The improvement in the JOA score in this prospective study was found to be acceptable, with a moderate change from 11.5 ± 2.5 to 14.9 ± 1.8. This was consistent with previous studies. For example, in one systematic review of 28 cohort studies, the JOA score was 14.1 (11.4–15.7), which improved from 10.1 (5.8–14.2) preoperatively22. We also found a significant relationship between improvements in JOA scores and CDH regression. This was probably due to the remaining pressure of CDH against the spinal cord/nerve root or the progression of cervical degeneration after surgery. CDH regression further attenuated the possibility of compression and neurological symptoms, thus conferring a positive correlation. The VAS scores surveyed in this study were low, approximately 1–3 on average. This was because DCM patients visited our institution mostly due to neurological symptoms such as numbness and muscle weakness, not pain. In terms of the range of motion (ROM), we previously performed X-ray detection, but no significant difference was found6. The preoperative ROM (41.08° ± 13.68°) did not significantly differ from the postoperative ROM (44.68° ± 11.38°).

The spontaneous resolution of CDH has been presented previously in some cases and has been shown to be correlated with clinical symptom alleviation14. This kind of regression is common in the lumbar region, which has been documented and explained in terms of the macrophage-mediated inflammatory response in the outermost layer of the herniation23,24,25. The term resorption of herniated nucleus pulposus (RHNP) was proposed to reflect this kind of resolution. Unlike this gradual inflammatory response, which is slow, the regression of CDH in our study was pronounced 7 days postoperatively. Considering the decompression of CDH after CEML, we herein proposed that the regression of CDH is likely due to the withdrawal of mechanical compression regulating extracellular matrix turnover26 or other biochemical factors.
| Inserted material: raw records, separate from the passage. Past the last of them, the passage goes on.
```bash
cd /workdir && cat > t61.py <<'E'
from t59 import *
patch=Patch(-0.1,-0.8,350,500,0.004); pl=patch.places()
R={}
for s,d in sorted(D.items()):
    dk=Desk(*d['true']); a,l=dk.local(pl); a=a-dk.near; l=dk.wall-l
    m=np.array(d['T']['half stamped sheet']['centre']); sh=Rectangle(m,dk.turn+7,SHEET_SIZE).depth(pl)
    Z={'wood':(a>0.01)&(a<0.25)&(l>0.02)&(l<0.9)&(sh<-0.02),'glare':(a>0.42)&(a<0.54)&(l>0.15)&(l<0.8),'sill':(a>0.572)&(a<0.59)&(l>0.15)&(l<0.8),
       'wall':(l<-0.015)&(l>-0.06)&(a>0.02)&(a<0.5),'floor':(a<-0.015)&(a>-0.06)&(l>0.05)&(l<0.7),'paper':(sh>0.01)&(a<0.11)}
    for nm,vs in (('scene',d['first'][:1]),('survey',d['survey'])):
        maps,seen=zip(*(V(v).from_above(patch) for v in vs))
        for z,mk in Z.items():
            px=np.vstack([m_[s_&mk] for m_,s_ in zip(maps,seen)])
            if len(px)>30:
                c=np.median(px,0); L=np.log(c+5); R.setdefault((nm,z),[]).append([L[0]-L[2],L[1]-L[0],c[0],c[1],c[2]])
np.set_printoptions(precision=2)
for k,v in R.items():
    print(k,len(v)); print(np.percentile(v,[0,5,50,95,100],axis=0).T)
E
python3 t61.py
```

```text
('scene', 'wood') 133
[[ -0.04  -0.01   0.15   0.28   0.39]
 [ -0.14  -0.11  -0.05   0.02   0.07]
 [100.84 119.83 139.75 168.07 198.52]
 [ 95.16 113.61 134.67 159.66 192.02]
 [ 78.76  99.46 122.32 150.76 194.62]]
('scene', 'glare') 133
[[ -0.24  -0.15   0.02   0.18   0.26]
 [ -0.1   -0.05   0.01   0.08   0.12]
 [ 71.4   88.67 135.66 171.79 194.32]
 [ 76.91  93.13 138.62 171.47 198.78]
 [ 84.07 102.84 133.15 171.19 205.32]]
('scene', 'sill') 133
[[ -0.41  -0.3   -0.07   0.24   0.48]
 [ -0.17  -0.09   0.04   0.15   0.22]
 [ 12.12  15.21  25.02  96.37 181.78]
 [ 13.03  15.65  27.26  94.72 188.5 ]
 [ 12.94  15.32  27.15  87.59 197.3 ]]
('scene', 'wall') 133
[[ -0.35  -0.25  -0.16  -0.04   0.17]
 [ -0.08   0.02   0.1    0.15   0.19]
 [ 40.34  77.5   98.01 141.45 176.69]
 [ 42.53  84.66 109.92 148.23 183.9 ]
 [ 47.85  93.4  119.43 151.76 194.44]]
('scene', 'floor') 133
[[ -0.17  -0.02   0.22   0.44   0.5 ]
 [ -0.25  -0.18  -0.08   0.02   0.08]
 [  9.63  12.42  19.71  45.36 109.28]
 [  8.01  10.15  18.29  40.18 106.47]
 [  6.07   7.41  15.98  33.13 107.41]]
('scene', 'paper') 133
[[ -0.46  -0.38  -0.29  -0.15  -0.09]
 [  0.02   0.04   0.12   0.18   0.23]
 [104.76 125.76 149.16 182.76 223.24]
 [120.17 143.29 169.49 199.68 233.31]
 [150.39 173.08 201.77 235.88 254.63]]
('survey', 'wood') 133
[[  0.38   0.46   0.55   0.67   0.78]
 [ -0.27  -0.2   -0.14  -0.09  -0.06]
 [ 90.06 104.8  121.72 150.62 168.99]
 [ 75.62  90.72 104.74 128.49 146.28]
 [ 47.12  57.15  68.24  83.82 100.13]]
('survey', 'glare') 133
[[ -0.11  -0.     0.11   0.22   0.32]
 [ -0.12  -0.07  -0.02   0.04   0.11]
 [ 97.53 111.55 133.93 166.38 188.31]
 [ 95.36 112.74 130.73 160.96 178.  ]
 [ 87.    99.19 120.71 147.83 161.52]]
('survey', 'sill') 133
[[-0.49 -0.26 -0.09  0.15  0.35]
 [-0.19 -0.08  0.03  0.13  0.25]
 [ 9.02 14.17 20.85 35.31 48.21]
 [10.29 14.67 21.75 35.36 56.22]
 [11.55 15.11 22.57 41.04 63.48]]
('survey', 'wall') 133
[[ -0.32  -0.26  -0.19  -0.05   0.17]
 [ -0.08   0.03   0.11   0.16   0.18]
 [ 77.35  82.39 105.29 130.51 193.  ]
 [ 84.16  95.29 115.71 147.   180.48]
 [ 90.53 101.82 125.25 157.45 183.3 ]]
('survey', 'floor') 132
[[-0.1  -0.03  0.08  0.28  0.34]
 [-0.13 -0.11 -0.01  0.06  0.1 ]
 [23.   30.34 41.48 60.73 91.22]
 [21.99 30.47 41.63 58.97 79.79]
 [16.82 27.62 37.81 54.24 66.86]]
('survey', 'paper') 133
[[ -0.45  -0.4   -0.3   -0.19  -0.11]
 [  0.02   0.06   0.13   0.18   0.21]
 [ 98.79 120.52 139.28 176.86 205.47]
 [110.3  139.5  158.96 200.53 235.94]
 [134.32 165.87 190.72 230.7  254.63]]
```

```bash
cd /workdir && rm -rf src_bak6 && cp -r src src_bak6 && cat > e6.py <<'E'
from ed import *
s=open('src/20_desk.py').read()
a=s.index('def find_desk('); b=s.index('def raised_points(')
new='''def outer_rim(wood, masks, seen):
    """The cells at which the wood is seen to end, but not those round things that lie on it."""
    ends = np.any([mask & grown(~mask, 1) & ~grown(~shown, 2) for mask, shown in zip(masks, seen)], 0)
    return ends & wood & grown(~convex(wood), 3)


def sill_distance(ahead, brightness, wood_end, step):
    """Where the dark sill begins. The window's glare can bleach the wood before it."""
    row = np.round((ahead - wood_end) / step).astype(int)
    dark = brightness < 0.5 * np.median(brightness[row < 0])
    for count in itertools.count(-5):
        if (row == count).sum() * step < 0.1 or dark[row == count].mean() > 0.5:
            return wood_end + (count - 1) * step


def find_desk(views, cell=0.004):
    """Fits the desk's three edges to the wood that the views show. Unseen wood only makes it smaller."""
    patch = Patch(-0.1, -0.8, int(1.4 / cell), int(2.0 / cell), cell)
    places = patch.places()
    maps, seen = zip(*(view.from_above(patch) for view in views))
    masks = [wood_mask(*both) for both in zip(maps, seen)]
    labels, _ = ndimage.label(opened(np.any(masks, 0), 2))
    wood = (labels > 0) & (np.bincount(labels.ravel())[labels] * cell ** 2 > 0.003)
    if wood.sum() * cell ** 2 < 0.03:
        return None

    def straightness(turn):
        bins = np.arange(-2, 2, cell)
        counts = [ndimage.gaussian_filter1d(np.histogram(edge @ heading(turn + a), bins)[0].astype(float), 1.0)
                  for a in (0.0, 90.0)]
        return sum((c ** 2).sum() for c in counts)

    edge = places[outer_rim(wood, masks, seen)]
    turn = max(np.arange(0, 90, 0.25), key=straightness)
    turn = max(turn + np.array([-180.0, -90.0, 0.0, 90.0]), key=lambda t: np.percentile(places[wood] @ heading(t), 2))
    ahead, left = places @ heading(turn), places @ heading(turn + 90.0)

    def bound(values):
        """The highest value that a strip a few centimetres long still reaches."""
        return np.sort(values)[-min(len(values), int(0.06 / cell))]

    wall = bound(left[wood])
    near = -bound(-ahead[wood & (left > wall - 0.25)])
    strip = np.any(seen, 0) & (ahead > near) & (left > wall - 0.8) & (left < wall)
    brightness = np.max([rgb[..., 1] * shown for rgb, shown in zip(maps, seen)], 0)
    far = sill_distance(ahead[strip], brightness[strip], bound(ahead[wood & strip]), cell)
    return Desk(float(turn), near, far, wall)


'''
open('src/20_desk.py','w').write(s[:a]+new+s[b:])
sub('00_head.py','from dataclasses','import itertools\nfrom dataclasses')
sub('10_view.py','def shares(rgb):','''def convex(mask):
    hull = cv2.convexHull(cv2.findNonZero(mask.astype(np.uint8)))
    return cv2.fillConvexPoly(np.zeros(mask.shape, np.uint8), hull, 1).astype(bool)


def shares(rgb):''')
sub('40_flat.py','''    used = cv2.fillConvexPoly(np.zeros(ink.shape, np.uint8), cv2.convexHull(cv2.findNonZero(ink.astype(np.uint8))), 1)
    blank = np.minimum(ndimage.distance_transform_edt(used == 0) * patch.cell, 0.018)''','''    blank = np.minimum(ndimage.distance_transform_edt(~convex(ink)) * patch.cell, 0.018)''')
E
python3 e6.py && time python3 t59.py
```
Because this kind of CDH regression was achieved by manual surgical treatment and occurred in a relatively rapid way, we preferred to explain it as the phenomenon of induced RHNP (i-RHNP). The underlying mechanism of i-RHNP further needs to be illustrated.

The limitations of the present study include the lack of comparison to other surgical treatments, such as classic open-door laminoplasty and anterior cervical discectomy and fusion. Because of the proposed mechanism relative to compression withdrawal, it is likely that other examples of CDH regression may be achieved by various treatments that decompress CDH. Further studies are needed to show the role of CDH regression in clinical recovery and elucidate the molecular mechanism of CDH volume regression.